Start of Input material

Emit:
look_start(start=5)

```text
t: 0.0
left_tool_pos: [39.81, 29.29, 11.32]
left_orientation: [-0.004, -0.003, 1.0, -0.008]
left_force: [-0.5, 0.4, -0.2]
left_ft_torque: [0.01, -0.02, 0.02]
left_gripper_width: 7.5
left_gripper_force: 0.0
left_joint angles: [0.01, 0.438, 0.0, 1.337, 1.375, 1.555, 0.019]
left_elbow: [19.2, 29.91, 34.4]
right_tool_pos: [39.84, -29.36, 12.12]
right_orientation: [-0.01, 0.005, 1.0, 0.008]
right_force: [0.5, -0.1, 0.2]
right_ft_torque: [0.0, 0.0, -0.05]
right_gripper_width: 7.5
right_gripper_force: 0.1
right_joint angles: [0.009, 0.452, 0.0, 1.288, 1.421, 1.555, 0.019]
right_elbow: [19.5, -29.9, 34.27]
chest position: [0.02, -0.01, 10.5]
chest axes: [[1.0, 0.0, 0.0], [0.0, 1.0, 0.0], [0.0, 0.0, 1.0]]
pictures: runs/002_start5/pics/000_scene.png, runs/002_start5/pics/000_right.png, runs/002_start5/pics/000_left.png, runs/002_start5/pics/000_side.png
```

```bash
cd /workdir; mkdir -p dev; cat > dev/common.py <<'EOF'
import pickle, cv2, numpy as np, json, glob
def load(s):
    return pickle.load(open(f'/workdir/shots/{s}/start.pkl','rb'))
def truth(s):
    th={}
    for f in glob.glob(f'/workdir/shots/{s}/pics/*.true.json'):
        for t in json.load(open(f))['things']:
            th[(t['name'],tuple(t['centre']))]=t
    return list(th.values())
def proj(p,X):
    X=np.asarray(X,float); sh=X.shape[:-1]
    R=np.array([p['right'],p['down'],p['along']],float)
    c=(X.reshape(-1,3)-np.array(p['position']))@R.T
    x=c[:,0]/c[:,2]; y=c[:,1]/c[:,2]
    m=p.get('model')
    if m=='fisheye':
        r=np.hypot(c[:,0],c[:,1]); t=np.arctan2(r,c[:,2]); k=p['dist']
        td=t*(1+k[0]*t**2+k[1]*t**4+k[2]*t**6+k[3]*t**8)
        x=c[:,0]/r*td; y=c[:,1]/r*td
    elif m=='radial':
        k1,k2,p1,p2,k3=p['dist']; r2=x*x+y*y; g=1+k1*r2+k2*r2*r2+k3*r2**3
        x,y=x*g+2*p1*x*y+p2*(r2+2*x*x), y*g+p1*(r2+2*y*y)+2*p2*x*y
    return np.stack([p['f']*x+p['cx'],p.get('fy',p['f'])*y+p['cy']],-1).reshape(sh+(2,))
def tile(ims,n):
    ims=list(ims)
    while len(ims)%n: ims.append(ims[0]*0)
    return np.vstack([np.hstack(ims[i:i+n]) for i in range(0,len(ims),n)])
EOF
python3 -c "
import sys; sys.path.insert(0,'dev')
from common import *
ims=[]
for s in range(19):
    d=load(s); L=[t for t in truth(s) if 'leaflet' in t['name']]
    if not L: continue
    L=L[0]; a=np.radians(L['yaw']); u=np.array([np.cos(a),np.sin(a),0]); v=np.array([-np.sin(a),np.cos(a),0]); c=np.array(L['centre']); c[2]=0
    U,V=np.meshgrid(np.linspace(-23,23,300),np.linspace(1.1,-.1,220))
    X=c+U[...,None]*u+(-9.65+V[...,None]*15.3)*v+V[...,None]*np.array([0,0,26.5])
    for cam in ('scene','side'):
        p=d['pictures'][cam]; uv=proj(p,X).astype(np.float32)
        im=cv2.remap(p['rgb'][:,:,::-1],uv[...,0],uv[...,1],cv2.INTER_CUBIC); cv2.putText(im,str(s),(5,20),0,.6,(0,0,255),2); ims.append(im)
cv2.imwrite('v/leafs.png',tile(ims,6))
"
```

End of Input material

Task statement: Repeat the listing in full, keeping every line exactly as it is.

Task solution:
Emit:
look_start(start=5)

```text
t: 0.0
left_tool_pos: [39.81, 29.29, 11.32]
left_orientation: [-0.004, -0.003, 1.0, -0.008]
left_force: [-0.5, 0.4, -0.2]
left_ft_torque: [0.01, -0.02, 0.02]
left_gripper_width: 7.5
left_gripper_force: 0.0
left_joint angles: [0.01, 0.438, 0.0, 1.337, 1.375, 1.555, 0.019]
left_elbow: [19.2, 29.91, 34.4]
right_tool_pos: [39.84, -29.36, 12.12]
right_orientation: [-0.01, 0.005, 1.0, 0.008]
right_force: [0.5, -0.1, 0.2]
right_ft_torque: [0.0, 0.0, -0.05]
right_gripper_width: 7.5
right_gripper_force: 0.1
right_joint angles: [0.009, 0.452, 0.0, 1.288, 1.421, 1.555, 0.019]
right_elbow: [19.5, -29.9, 34.27]
chest position: [0.02, -0.01, 10.5]
chest axes: [[1.0, 0.0, 0.0], [0.0, 1.0, 0.0], [0.0, 0.0, 1.0]]
pictures: runs/002_start5/pics/000_scene.png, runs/002_start5/pics/000_right.png, runs/002_start5/pics/000_left.png, runs/002_start5/pics/000_side.png
```

```bash
cd /workdir; mkdir -p dev; cat > dev/common.py <<'EOF'
import pickle, cv2, numpy as np, json, glob
def load(s):
    return pickle.load(open(f'/workdir/shots/{s}/start.pkl','rb'))
def truth(s):
    th={}
    for f in glob.glob(f'/workdir/shots/{s}/pics/*.true.json'):
        for t in json.load(open(f))['things']:
            th[(t['name'],tuple(t['centre']))]=t
    return list(th.values())
def proj(p,X):
    X=np.asarray(X,float); sh=X.shape[:-1]
    R=np.array([p['right'],p['down'],p['along']],float)
    c=(X.reshape(-1,3)-np.array(p['position']))@R.T
    x=c[:,0]/c[:,2]; y=c[:,1]/c[:,2]
    m=p.get('model')
    if m=='fisheye':
        r=np.hypot(c[:,0],c[:,1]); t=np.arctan2(r,c[:,2]); k=p['dist']
        td=t*(1+k[0]*t**2+k[1]*t**4+k[2]*t**6+k[3]*t**8)
        x=c[:,0]/r*td; y=c[:,1]/r*td
    elif m=='radial':
        k1,k2,p1,p2,k3=p['dist']; r2=x*x+y*y; g=1+k1*r2+k2*r2*r2+k3*r2**3
        x,y=x*g+2*p1*x*y+p2*(r2+2*x*x), y*g+p1*(r2+2*y*y)+2*p2*x*y
    return np.stack([p['f']*x+p['cx'],p.get('fy',p['f'])*y+p['cy']],-1).reshape(sh+(2,))
def tile(ims,n):
    ims=list(ims)
    while len(ims)%n: ims.append(ims[0]*0)
    return np.vstack([np.hstack(ims[i:i+n]) for i in range(0,len(ims),n)])
EOF
python3 -c "
import sys; sys.path.insert(0,'dev')
from common import *
ims=[]
for s in range(19):
    d=load(s); L=[t for t in truth(s) if 'leaflet' in t['name']]
    if not L: continue
    L=L[0]; a=np.radians(L['yaw']); u=np.array([np.cos(a),np.sin(a),0]); v=np.array([-np.sin(a),np.cos(a),0]); c=np.array(L['centre']); c[2]=0
    U,V=np.meshgrid(np.linspace(-23,23,300),np.linspace(1.1,-.1,220))
    X=c+U[...,None]*u+(-9.65+V[...,None]*15.3)*v+V[...,None]*np.array([0,0,26.5])
    for cam in ('scene','side'):
        p=d['pictures'][cam]; uv=proj(p,X).astype(np.float32)
        im=cv2.remap(p['rgb'][:,:,::-1],uv[...,0],uv[...,1],cv2.INTER_CUBIC); cv2.putText(im,str(s),(5,20),0,.6,(0,0,255),2); ims.append(im)
cv2.imwrite('v/leafs.png',tile(ims,6))
"
```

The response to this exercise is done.